Ce nom d’usage, toutefois, ne remplace pas le nom de famille, celui qui vous a été attribué à la naissance ou plus tard, après une adoption par exemple. Vous pouvez donc choisir d’y renoncer à tout moment. Service-public.fr, qui informe le grand public sur ses droits, est très clair sur le sujet : « Si vous ne souhaitez plus que le nom d'usage soit utilisé sur un document concernant votre vie privée, familiale, sociale ou professionnelle, il suffit d'informer vos interlocuteurs », explique le site gouvernemental, qui tranche : « Vous n'avez pas besoin de fournir un justificatif ».

Chez Boursorama, des procédures qui tardent à être mises à jour

Que s’est-il passé, alors, chez Boursorama ? Contactée, la communication de la banque en ligne a fait part de son étonnement face à la mésaventure de Chloé Urvoas. « (…) Le process interne ne prévoit absolument pas d’exiger un justificatif dès lors que la cliente souhaite reprendre son nom de jeune fille ». Ce depuis mai 2019, date de la mise en place de cette nouvelle procédure.

Au moment de débuter la rédaction de cet article, le mercredi 21 avril 2021, le site web de Boursorama Banque n’était pourtant pas à jour. La page consacrée à la modification du nom dans la FAQ du site précisait toujours que, dans le cas d’un changement de nom dans le cadre d’un divorce, un « justificatif [serait] à fournir ». Même chose pour le formulaire en ligne dédié au changement de nom, qui demandait toujours le téléchargement d’un jugement de divorce pour finaliser la demande.

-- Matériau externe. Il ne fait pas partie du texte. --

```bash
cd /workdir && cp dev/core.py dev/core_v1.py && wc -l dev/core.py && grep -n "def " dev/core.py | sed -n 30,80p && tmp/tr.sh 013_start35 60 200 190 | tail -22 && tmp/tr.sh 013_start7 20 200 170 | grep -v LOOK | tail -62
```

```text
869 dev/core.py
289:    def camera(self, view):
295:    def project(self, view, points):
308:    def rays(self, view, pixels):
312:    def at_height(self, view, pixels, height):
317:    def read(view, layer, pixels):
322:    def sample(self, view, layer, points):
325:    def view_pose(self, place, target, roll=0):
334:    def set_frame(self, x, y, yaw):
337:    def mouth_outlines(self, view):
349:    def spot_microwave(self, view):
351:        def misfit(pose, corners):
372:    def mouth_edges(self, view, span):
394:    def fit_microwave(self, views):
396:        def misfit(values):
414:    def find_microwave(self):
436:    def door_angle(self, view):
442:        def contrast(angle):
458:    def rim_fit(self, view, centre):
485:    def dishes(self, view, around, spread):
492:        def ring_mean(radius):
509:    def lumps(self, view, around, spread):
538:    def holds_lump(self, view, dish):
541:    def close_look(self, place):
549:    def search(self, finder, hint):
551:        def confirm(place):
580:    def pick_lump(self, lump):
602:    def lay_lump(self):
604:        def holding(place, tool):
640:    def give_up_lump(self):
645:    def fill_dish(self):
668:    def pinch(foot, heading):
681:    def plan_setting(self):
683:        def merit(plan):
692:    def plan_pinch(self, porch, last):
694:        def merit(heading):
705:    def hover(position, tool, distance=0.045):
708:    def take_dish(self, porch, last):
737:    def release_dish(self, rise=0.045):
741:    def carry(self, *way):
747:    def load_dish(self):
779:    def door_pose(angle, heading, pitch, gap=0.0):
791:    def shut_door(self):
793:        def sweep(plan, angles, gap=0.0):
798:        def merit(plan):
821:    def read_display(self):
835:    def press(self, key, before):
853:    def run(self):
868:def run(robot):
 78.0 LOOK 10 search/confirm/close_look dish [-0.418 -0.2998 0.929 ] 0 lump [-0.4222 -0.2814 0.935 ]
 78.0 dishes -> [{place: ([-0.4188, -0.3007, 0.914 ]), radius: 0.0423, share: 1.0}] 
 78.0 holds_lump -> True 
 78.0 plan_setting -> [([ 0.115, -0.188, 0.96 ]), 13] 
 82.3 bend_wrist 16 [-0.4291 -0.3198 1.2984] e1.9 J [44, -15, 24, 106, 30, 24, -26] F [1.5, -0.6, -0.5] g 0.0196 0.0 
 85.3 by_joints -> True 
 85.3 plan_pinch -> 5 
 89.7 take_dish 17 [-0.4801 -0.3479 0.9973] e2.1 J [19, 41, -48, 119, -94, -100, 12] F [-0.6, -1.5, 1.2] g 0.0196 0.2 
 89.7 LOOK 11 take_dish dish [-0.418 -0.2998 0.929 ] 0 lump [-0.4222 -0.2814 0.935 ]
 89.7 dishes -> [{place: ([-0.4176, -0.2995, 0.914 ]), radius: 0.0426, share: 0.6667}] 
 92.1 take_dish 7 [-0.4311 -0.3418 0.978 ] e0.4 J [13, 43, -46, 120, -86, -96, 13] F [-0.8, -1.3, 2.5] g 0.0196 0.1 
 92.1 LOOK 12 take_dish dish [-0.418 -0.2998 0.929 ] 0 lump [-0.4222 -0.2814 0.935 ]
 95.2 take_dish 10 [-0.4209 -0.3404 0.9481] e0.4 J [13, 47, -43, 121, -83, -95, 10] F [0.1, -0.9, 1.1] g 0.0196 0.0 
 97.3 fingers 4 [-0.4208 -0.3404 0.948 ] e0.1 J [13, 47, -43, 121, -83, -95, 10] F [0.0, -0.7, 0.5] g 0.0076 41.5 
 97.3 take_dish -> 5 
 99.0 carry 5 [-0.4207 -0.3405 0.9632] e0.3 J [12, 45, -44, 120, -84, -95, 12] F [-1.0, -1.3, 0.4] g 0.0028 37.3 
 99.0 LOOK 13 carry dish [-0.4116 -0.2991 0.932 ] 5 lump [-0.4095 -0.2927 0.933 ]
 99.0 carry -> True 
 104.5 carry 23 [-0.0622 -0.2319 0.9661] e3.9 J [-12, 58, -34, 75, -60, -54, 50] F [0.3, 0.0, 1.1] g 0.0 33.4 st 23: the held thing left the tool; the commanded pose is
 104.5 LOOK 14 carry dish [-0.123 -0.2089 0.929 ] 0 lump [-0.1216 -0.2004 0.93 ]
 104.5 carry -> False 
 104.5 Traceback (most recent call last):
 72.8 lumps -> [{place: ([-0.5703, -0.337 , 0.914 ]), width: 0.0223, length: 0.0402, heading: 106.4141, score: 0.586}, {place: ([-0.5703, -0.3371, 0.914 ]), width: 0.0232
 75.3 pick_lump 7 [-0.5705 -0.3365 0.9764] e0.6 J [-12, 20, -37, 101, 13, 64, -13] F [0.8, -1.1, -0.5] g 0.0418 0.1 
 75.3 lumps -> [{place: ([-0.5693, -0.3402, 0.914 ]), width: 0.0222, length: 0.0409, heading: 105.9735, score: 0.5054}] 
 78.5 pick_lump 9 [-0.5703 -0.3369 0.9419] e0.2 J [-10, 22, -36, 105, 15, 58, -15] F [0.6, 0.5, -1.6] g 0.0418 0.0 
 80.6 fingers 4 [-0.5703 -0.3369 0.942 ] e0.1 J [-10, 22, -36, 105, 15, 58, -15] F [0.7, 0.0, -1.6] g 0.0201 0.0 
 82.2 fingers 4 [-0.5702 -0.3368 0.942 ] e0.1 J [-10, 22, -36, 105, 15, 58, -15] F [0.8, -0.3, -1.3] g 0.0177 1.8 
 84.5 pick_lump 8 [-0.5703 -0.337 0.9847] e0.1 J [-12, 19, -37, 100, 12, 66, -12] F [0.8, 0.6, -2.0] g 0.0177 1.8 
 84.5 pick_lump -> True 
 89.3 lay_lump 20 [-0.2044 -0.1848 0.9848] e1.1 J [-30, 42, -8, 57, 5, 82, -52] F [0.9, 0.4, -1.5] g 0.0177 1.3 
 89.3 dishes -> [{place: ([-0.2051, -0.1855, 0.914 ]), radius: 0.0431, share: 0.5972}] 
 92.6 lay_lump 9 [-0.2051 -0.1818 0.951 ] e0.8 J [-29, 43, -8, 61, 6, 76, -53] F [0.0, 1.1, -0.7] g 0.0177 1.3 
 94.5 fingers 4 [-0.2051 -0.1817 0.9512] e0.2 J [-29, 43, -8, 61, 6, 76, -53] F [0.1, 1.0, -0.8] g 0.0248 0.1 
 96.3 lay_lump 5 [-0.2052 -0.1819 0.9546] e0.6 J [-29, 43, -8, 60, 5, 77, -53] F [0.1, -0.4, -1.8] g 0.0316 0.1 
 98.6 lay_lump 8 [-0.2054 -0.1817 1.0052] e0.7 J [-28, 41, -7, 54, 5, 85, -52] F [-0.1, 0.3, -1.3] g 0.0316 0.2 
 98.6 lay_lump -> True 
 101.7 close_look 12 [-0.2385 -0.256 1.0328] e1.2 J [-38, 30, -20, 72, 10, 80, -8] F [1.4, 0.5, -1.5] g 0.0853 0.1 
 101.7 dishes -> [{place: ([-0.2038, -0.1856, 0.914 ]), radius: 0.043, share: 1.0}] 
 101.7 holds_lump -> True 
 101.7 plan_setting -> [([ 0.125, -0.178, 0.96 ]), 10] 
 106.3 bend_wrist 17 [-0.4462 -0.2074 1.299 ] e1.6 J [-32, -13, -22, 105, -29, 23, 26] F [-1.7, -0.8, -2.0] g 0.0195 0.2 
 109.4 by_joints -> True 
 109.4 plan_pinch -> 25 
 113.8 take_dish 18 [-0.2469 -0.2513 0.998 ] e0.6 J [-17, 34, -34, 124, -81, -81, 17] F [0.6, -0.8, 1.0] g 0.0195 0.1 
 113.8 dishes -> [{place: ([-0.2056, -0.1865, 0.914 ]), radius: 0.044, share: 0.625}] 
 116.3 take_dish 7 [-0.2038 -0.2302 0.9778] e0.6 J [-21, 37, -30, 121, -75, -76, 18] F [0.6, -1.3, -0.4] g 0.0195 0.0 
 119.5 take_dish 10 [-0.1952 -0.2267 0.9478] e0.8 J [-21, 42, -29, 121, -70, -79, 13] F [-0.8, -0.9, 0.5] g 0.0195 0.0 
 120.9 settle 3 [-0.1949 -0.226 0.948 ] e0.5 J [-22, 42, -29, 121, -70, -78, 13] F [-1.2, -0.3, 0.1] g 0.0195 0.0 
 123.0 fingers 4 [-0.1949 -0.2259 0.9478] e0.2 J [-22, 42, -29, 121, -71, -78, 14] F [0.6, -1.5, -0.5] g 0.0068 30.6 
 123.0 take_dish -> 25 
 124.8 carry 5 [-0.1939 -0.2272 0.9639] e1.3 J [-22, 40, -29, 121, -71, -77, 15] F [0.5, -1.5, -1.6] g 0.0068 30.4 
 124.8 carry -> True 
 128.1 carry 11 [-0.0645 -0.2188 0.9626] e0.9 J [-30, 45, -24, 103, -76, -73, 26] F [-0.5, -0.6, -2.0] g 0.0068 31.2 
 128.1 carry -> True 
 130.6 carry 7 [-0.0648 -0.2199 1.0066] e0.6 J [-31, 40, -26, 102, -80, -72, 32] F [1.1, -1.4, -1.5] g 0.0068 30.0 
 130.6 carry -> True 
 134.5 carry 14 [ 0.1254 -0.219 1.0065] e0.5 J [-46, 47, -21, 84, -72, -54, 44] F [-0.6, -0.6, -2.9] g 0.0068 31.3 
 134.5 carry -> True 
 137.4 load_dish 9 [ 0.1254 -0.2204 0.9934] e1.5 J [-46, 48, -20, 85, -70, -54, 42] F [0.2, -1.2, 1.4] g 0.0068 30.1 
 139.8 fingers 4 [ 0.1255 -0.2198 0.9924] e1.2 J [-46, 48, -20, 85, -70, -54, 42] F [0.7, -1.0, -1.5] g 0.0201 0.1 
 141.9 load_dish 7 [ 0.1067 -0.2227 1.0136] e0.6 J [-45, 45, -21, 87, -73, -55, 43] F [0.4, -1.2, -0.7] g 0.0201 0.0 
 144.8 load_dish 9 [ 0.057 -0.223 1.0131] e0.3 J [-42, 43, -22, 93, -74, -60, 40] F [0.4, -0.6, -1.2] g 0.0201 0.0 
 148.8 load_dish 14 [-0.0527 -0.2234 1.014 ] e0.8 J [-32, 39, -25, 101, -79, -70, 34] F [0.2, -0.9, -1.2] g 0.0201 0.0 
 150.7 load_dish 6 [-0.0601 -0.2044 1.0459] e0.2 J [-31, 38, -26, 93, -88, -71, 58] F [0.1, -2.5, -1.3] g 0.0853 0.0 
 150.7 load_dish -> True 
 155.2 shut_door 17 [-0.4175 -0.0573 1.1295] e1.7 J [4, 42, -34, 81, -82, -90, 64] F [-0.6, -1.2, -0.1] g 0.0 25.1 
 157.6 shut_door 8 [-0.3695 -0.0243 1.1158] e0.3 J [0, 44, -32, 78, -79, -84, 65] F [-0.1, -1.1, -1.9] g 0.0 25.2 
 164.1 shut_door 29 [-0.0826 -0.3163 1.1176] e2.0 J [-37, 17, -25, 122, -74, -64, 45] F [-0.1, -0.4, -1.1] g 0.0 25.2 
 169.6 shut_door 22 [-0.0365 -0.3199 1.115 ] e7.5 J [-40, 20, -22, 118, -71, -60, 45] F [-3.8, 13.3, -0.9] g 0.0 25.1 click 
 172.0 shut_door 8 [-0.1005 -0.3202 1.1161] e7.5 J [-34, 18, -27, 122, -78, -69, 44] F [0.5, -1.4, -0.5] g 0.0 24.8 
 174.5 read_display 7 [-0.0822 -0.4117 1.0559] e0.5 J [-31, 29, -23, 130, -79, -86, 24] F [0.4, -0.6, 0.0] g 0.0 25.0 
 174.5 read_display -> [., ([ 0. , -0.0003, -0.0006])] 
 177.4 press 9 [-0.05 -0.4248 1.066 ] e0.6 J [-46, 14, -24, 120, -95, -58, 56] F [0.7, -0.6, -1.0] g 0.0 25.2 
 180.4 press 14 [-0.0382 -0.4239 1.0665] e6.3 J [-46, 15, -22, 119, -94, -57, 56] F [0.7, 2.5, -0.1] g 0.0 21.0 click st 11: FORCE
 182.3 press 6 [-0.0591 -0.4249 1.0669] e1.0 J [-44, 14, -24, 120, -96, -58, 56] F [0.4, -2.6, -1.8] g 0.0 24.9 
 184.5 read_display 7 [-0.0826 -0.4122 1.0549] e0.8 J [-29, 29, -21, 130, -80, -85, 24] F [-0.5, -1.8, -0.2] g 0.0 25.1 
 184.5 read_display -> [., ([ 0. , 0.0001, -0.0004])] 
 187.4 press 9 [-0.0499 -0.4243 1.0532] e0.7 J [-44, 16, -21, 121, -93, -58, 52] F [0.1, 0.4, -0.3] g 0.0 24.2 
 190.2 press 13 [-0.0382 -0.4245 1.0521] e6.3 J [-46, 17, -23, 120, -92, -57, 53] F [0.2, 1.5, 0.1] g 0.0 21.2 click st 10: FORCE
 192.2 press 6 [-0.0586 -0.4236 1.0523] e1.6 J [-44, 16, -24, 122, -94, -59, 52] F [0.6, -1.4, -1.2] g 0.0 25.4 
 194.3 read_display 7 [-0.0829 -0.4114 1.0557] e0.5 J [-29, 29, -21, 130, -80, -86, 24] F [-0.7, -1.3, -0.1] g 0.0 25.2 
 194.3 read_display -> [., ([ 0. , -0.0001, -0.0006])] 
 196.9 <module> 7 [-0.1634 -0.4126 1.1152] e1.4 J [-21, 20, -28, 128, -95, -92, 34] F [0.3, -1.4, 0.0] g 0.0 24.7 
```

La communication de Boursorama nous a finalement informé, le jeudi 22 avril 2021, de la mise à jour effective de ces pages.

Le poids de « la coutume et des usages »

Boursorama Banque n’est toutefois pas la seule banque concernée par ce type d’incohérence entre la procédure prévue sur le papier et la réalité de son application sur le terrain. Le message de Chloé Urvoas sur Facebook a généré un grand nombre de réponses : des messages de soutien, mais aussi des témoignages d’internautes ayant subi le même type de mésaventures de la part d’administrations, de services publics ou d’autres banques. Parmi les enseignes citées, BNP Paribas, la Société Générale, le Crédit Agricole, LCL, BRED Banque Populaire…

Nous avons donc contacté les principales banques françaises, traditionnelles et en ligne (1) pour connaître leurs pratiques en la matière. Toutes celles qui ont accepté de nous répondre nous ont assuré que le passage du nom d’usage au nom de famille était possible sans justificatif autre qu’une pièce d’identité en cours de validité où figure ce nom de famille. Une pièce dont les banques disposent déjà, en général, avec la copie de la carte nationale d’identité nécessairement fournie à l’ouverture du compte.

Le Crédit Agricole, plus transparent sur le sujet que ses concurrents, le reconnaît toutefois : certaines habitudes ont la vie dure. « (…) La coutume et les usages ont ancré dans les modalités opérationnelles une saisie quasi systématique du nom d’usage pour les femmes mariées à des hommes (...) », écrit la communication de la banque verte. Le choix majoritaire reste en effet « de porter à titre d’usage le nom de son conjoint durant le mariage ». La banque observe « cependant depuis quelques années, une légère évolution dans le sens inverse ». Les demandes de retour au nom de famille, elles, restent rares, ce qui pourrait expliquer la méconnaissance de certains conseillers sur les procédures à suivre.

A consulter : notre classement des banques les moins chères

(1) BNP Paribas, Crédit Agricole, le Crédit Mutuel Alliance Fédérale, La Banque Postale, LCL, la Société Générale, Boursorama Banque, Fortuneo, Monabanq ont accepté de répondre à nos questions. La Banque Populaire, la Caisse d’Epargne, le Crédit Mutuel Arkéa, BforBank, ING n’ont pas donné suite.